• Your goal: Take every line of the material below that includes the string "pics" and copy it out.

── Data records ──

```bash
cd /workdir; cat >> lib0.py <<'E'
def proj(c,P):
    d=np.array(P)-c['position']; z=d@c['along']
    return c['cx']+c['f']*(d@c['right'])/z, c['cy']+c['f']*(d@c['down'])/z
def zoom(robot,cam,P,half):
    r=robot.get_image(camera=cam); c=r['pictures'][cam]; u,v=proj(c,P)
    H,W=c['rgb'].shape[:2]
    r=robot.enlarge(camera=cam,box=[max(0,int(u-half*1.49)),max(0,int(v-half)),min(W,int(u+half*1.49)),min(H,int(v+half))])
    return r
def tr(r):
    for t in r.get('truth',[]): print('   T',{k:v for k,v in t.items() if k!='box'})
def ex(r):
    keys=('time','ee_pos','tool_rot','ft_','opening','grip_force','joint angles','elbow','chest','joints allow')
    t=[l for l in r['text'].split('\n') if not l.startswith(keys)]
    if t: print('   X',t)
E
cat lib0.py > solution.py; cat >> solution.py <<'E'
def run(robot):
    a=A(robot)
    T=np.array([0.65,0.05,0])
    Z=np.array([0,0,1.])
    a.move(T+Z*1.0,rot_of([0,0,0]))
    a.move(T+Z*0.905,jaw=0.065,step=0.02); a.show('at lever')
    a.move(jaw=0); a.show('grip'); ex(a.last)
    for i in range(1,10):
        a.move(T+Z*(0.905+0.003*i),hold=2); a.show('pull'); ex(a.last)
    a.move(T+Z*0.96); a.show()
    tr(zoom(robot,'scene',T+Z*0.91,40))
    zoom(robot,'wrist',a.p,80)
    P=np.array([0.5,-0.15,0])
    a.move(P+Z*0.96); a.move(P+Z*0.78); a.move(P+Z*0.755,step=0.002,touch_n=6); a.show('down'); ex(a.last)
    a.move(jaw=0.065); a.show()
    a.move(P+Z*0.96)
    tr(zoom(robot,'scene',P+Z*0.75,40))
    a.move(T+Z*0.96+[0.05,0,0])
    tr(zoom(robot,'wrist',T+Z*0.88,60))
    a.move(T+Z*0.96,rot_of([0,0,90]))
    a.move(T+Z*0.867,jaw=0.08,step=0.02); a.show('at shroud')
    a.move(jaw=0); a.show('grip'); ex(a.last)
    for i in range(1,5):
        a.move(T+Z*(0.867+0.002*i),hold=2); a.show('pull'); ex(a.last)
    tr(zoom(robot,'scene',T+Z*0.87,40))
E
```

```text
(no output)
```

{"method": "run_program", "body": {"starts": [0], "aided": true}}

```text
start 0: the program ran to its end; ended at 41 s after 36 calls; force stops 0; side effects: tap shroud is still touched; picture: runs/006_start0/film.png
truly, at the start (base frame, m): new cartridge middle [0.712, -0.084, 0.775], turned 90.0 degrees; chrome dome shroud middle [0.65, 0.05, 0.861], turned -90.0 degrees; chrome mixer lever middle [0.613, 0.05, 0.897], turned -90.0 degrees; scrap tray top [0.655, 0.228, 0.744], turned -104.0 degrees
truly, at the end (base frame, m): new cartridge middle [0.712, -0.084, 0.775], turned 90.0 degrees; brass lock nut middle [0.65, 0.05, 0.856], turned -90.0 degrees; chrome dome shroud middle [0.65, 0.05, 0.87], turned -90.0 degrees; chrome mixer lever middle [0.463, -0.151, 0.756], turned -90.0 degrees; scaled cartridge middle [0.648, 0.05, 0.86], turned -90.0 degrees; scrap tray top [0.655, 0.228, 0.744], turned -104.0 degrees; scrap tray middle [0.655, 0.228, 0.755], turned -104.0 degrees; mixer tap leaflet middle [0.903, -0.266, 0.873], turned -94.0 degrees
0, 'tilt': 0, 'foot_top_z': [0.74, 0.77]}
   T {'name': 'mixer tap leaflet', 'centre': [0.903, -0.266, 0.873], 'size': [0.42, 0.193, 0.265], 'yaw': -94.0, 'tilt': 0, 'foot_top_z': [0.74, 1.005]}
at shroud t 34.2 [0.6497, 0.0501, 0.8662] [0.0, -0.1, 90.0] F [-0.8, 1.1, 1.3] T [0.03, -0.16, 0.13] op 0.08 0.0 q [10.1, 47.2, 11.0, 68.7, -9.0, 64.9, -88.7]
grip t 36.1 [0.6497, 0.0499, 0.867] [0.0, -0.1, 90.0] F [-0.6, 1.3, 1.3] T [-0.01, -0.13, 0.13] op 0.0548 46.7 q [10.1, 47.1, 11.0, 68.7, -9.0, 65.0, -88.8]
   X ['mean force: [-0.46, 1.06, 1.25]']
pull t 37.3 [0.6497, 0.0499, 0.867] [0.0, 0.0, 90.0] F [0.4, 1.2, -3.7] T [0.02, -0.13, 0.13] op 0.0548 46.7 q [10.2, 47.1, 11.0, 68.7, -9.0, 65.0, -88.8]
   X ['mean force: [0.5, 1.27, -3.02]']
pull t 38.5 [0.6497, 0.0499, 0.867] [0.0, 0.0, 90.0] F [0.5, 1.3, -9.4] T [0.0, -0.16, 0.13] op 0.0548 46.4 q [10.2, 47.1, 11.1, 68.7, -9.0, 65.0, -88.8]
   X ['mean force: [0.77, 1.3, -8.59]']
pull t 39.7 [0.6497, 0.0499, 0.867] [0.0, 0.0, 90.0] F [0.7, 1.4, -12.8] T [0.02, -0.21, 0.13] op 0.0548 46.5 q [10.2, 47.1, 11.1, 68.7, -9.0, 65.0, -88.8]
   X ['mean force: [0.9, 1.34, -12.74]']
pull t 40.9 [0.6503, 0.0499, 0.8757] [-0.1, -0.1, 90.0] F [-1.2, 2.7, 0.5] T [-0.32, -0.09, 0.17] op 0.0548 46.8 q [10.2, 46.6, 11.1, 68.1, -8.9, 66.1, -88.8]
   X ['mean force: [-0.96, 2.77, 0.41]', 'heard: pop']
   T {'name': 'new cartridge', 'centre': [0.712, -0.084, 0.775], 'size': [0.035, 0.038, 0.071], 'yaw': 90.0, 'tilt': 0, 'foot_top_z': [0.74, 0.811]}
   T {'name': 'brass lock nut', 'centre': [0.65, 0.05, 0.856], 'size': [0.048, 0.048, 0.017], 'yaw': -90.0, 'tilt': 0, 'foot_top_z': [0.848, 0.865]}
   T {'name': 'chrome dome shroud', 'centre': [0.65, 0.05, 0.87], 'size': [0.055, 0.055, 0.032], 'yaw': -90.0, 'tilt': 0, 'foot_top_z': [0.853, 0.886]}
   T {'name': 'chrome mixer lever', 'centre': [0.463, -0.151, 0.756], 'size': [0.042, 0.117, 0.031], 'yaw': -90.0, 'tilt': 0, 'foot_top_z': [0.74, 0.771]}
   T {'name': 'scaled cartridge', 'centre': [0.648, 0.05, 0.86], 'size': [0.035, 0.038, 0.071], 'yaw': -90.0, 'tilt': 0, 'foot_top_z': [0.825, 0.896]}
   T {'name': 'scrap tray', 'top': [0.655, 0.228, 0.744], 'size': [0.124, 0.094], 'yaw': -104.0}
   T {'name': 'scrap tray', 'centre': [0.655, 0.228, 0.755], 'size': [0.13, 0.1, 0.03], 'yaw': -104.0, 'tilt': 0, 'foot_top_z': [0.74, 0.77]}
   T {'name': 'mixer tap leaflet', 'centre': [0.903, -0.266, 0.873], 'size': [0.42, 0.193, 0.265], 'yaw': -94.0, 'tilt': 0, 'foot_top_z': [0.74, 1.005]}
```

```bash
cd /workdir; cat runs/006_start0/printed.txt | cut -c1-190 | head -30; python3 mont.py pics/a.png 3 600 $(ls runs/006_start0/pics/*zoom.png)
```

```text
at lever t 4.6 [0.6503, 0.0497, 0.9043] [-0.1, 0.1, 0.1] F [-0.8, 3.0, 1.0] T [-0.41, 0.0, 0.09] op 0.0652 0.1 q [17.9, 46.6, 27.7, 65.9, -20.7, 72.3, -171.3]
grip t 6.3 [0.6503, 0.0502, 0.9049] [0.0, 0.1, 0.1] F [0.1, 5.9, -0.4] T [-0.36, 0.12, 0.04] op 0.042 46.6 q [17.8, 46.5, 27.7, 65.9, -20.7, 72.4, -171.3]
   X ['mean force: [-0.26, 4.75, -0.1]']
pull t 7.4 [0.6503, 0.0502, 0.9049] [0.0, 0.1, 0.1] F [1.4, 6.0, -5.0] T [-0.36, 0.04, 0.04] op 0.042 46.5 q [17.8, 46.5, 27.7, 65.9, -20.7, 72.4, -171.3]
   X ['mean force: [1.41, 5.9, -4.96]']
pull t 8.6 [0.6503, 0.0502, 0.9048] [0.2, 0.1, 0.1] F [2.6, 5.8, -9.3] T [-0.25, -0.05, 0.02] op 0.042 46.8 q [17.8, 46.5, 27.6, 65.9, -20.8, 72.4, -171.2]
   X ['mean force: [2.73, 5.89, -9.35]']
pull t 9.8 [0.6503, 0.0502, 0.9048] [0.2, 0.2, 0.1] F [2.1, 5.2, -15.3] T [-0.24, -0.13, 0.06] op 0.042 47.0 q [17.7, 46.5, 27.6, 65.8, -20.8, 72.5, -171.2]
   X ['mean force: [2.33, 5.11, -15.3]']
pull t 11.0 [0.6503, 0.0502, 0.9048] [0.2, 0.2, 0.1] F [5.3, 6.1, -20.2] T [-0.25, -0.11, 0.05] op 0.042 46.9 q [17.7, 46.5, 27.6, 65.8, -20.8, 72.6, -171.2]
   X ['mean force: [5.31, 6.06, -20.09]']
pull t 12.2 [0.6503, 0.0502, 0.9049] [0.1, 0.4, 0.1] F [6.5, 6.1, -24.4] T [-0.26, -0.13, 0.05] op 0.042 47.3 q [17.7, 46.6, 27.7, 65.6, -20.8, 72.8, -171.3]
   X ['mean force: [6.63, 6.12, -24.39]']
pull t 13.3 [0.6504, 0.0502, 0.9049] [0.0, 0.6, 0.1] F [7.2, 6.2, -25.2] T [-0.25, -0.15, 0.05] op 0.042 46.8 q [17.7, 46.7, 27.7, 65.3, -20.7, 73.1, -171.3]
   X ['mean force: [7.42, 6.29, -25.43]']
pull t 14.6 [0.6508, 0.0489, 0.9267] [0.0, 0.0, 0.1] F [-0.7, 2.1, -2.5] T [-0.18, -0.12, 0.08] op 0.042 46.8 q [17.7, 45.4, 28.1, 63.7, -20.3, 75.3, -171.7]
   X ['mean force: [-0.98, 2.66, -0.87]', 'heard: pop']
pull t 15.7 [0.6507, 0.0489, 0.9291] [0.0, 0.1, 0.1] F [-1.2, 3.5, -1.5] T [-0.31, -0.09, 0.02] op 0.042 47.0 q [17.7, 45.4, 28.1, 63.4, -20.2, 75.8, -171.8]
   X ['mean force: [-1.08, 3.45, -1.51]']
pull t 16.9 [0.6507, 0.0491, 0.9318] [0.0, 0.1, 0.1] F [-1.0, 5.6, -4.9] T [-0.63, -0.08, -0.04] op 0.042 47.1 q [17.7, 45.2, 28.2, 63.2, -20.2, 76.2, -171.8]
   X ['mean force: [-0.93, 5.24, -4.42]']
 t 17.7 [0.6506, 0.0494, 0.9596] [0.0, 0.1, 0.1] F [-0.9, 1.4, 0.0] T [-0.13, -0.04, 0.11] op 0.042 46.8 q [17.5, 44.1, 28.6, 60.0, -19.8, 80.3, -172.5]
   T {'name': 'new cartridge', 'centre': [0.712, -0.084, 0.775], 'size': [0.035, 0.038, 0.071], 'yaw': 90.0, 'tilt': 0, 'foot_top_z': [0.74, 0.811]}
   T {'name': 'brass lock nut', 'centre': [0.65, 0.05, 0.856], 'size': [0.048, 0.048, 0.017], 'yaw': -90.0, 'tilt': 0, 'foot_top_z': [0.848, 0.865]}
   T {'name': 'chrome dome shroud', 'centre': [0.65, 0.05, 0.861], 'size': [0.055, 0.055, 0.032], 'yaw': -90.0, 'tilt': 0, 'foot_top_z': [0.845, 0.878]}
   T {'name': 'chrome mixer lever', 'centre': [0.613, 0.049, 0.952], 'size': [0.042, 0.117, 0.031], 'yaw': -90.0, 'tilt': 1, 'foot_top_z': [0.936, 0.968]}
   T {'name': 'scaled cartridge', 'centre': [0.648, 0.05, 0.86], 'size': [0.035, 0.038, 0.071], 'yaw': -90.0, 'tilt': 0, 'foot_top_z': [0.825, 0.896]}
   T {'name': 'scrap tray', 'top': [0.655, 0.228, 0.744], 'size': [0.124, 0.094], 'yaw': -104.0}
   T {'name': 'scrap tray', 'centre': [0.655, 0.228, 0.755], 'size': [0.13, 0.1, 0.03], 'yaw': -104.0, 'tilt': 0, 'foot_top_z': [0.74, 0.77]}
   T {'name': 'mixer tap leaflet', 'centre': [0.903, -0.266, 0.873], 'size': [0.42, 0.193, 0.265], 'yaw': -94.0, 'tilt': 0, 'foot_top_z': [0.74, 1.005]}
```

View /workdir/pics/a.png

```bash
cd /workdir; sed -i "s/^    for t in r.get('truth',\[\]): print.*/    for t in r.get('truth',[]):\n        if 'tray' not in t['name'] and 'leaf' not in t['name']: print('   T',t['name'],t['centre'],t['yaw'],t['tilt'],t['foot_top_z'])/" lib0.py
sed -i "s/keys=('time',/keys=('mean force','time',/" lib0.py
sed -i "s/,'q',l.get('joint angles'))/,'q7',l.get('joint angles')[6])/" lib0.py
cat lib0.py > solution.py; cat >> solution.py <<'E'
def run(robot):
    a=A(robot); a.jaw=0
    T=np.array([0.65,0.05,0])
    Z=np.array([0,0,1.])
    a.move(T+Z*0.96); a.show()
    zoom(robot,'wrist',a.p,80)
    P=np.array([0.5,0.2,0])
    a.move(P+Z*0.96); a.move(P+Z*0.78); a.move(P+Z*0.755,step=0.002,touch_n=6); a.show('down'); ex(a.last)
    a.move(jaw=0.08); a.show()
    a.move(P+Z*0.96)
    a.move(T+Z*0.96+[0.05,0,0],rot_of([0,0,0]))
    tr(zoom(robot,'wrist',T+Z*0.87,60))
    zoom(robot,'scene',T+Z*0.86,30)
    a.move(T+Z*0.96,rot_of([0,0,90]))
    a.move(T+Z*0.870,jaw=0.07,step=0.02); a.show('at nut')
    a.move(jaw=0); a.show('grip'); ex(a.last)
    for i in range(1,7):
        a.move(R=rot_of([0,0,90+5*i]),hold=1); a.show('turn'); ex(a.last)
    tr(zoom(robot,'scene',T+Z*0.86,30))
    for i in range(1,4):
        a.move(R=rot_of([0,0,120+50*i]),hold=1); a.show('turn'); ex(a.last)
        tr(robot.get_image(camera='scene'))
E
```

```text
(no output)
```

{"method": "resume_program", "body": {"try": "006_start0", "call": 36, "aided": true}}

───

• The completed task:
cd /workdir; cat runs/006_start0/printed.txt | cut -c1-190 | head -30; python3 mont.py pics/a.png 3 600 $(ls runs/006_start0/pics/*zoom.png)
View /workdir/pics/a.png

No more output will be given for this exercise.